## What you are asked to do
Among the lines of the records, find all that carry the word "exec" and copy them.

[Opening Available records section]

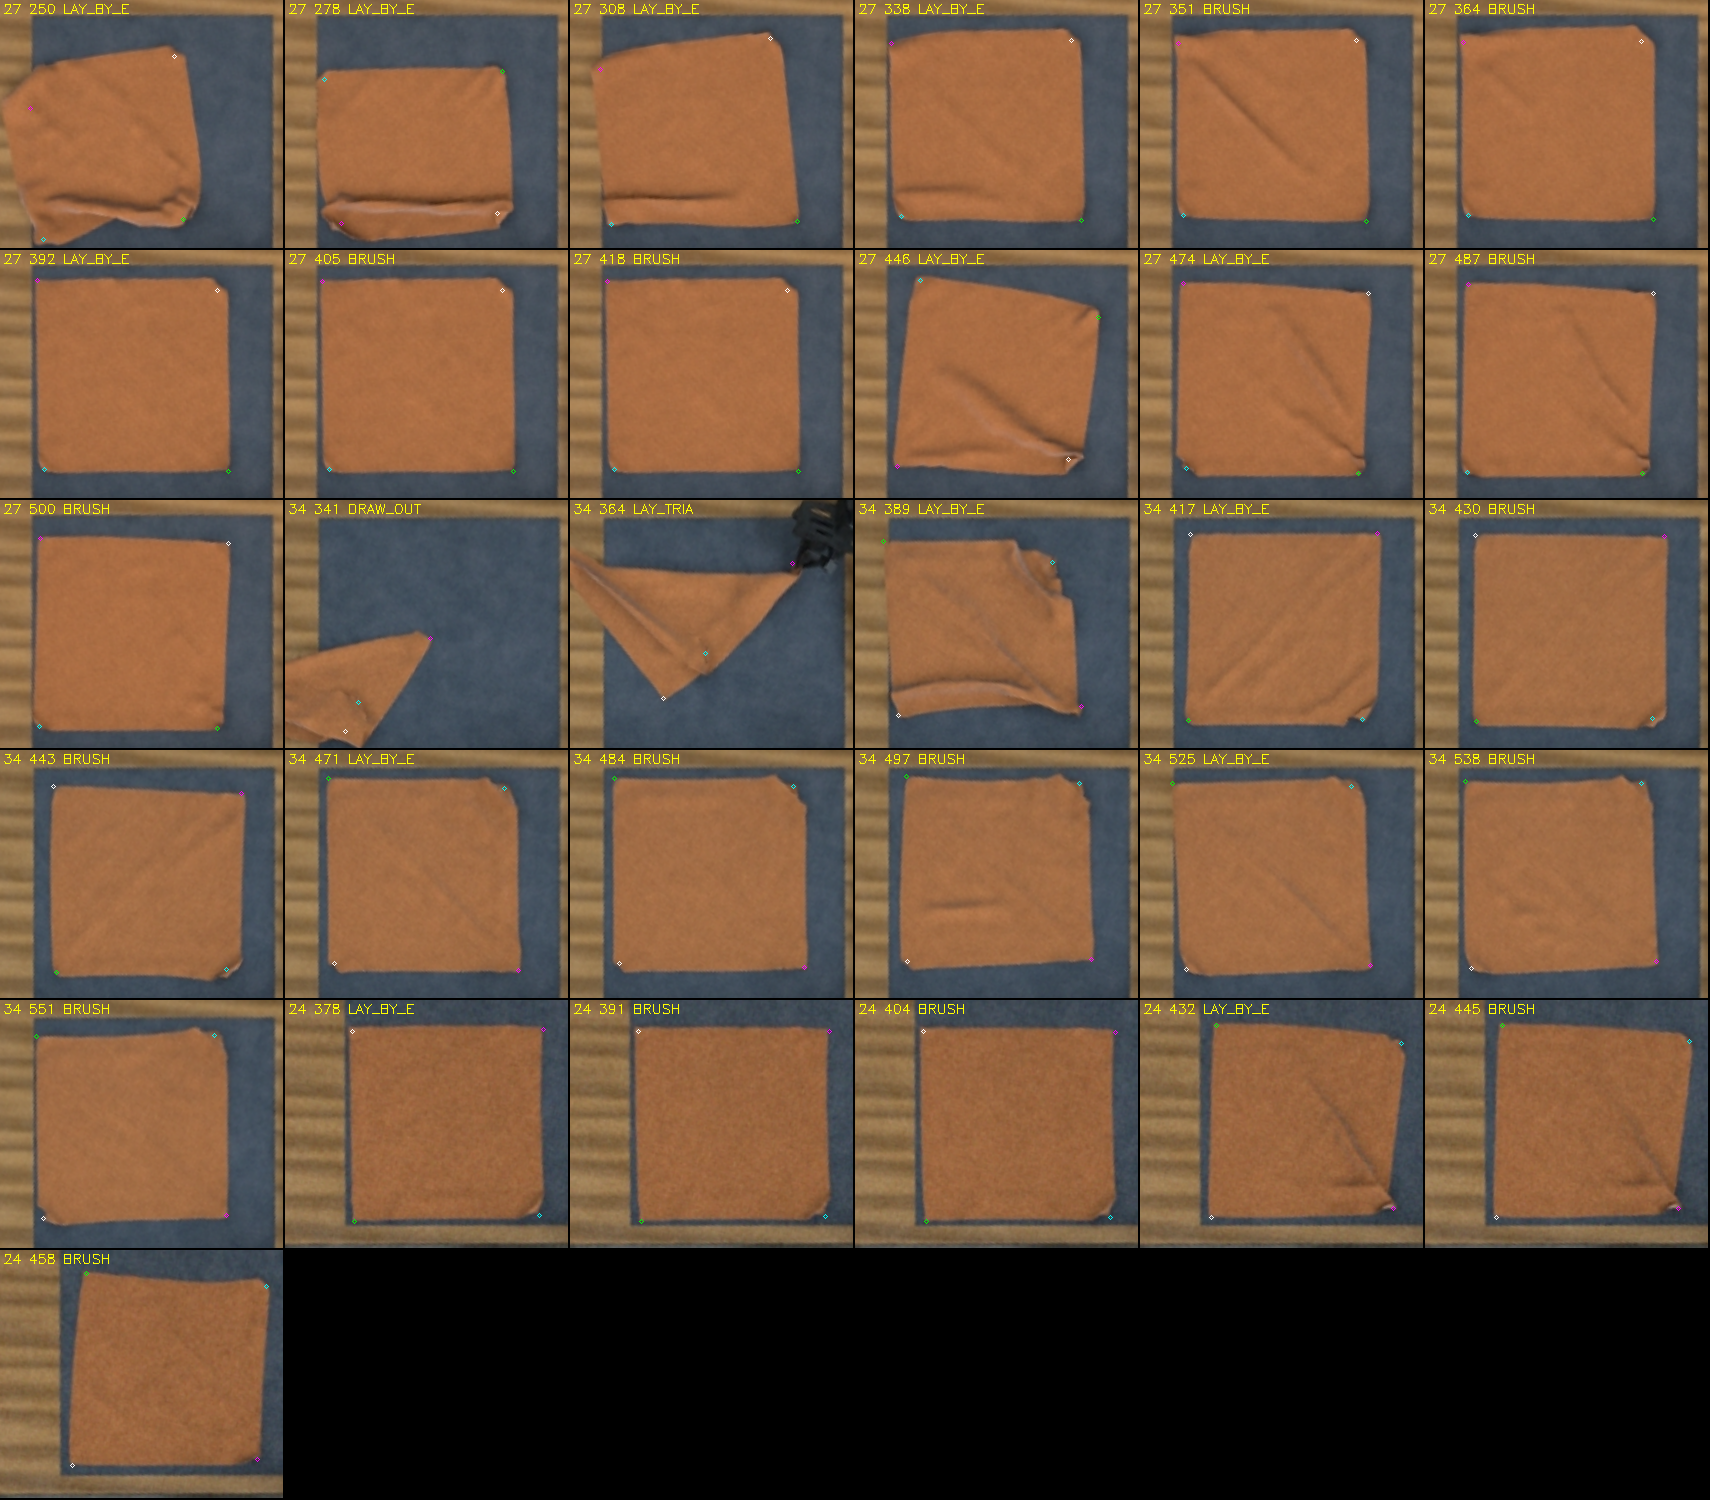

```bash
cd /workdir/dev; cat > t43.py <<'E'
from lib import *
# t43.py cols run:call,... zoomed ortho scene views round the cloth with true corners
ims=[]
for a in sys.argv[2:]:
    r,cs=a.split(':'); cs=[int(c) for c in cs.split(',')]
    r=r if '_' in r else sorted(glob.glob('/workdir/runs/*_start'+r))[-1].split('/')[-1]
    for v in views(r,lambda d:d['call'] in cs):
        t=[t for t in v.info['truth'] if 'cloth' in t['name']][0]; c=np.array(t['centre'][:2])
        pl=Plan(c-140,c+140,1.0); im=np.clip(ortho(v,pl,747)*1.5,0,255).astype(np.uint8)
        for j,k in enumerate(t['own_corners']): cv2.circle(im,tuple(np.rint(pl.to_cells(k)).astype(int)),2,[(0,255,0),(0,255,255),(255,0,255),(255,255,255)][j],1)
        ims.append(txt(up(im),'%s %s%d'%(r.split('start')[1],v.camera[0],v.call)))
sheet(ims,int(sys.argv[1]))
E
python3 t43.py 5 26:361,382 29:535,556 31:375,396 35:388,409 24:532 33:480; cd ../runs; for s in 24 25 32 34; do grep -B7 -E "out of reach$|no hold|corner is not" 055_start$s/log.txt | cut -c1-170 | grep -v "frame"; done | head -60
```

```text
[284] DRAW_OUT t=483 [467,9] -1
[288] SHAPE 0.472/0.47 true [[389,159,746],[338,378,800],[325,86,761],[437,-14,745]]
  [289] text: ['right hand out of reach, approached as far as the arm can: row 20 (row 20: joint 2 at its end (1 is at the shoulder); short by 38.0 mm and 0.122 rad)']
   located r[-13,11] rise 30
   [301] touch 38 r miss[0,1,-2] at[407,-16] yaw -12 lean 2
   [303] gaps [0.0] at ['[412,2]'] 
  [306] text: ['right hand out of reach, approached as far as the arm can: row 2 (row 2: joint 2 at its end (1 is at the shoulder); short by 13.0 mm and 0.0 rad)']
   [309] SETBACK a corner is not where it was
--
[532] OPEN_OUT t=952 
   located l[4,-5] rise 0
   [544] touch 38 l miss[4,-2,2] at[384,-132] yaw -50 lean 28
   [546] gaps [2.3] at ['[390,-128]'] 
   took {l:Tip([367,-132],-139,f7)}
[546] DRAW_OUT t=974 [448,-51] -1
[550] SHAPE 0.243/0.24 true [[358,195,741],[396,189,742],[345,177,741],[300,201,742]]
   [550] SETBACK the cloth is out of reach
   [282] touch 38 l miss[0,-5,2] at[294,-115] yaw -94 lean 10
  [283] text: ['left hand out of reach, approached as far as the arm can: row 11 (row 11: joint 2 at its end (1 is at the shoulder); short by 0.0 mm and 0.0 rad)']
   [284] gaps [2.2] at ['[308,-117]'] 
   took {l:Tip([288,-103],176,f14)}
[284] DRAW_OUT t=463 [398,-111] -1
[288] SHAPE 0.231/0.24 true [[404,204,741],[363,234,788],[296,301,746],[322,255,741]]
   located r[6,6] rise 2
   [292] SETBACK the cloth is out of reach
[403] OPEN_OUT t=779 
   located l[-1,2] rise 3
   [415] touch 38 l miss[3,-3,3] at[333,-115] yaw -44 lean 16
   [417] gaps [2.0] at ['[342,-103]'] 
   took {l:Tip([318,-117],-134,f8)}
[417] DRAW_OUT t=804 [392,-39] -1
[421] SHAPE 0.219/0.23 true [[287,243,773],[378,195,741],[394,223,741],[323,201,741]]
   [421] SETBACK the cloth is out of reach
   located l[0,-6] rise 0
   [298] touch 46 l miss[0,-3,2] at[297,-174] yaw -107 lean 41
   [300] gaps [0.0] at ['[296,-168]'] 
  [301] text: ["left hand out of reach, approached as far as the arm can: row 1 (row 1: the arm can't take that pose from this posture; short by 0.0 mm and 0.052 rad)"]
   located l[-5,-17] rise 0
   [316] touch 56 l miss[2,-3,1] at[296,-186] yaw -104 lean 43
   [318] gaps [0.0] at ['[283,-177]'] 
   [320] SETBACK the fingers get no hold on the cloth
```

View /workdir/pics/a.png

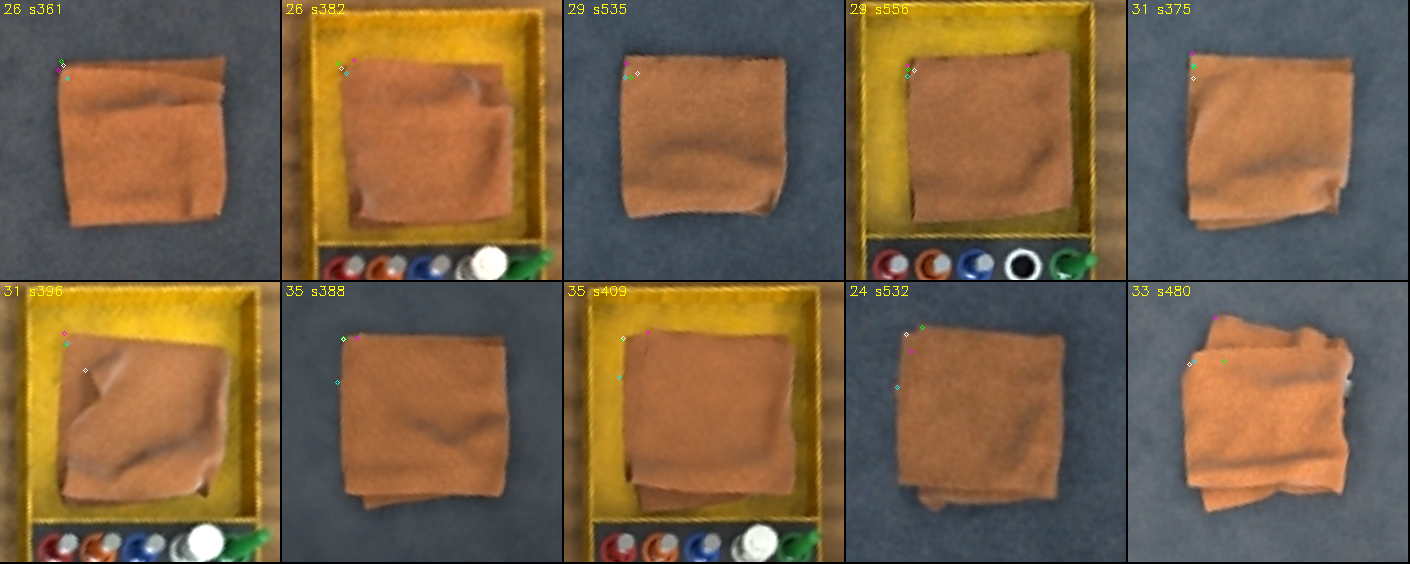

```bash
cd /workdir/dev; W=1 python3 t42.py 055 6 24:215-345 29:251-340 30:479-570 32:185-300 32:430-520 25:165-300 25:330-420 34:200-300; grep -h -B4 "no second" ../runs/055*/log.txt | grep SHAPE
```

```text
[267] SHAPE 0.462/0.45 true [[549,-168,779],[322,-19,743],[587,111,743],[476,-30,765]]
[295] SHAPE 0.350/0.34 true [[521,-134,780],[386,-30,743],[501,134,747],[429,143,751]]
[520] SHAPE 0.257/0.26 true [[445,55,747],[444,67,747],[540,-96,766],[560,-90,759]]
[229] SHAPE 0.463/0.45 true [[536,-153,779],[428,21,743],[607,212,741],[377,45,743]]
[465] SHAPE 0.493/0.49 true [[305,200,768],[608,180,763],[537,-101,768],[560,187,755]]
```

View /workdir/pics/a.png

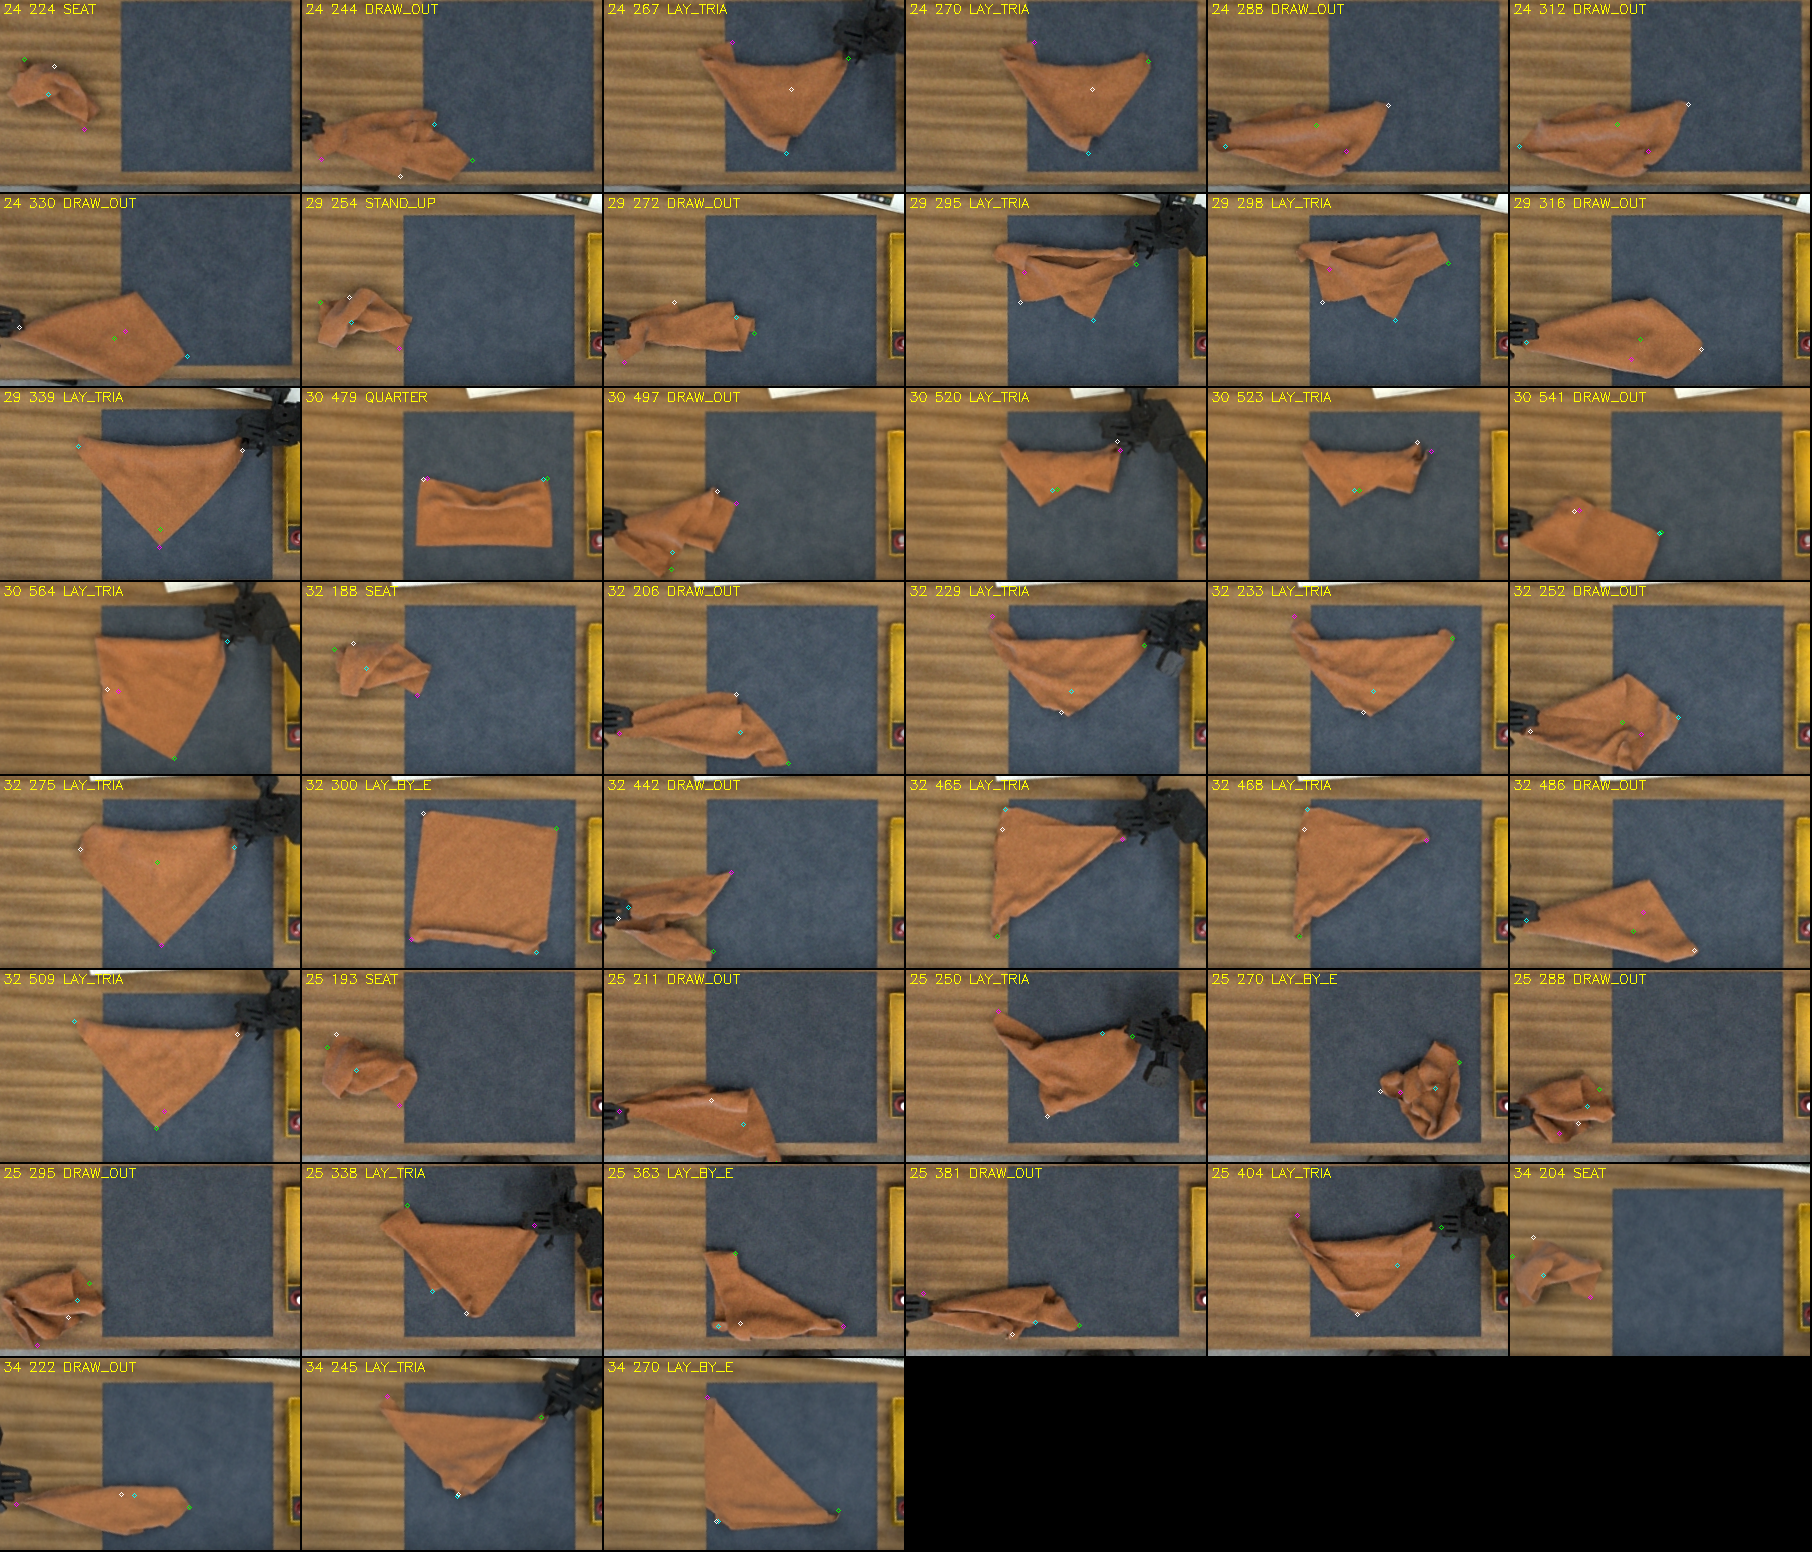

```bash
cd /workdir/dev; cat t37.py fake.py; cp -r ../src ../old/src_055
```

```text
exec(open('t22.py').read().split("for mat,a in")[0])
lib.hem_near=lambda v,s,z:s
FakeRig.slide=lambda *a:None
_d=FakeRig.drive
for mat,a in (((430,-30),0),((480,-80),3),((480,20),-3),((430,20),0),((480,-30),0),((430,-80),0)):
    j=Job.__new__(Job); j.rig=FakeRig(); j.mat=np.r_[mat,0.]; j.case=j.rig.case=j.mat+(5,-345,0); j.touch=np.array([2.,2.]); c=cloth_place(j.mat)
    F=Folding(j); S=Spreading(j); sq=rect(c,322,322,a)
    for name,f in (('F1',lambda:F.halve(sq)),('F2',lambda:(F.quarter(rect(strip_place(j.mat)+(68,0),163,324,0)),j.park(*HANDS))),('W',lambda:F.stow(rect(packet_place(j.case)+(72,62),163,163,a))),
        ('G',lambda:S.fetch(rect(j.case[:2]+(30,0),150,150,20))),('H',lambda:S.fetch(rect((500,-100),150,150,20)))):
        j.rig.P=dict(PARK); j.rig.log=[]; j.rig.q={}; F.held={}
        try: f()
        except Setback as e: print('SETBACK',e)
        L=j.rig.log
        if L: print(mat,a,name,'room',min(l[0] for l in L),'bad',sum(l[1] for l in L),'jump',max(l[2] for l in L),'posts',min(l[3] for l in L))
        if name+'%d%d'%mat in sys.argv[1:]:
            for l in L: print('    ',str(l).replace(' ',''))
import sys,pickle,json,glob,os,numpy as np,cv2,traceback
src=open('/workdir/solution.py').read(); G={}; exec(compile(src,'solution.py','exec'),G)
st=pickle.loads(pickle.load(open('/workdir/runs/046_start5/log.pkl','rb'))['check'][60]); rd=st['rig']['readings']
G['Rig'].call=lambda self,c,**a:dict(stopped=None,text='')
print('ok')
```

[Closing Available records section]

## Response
exec(open('t22.py').read().split("for mat,a in")[0])
src=open('/workdir/solution.py').read(); G={}; exec(compile(src,'solution.py','exec'),G)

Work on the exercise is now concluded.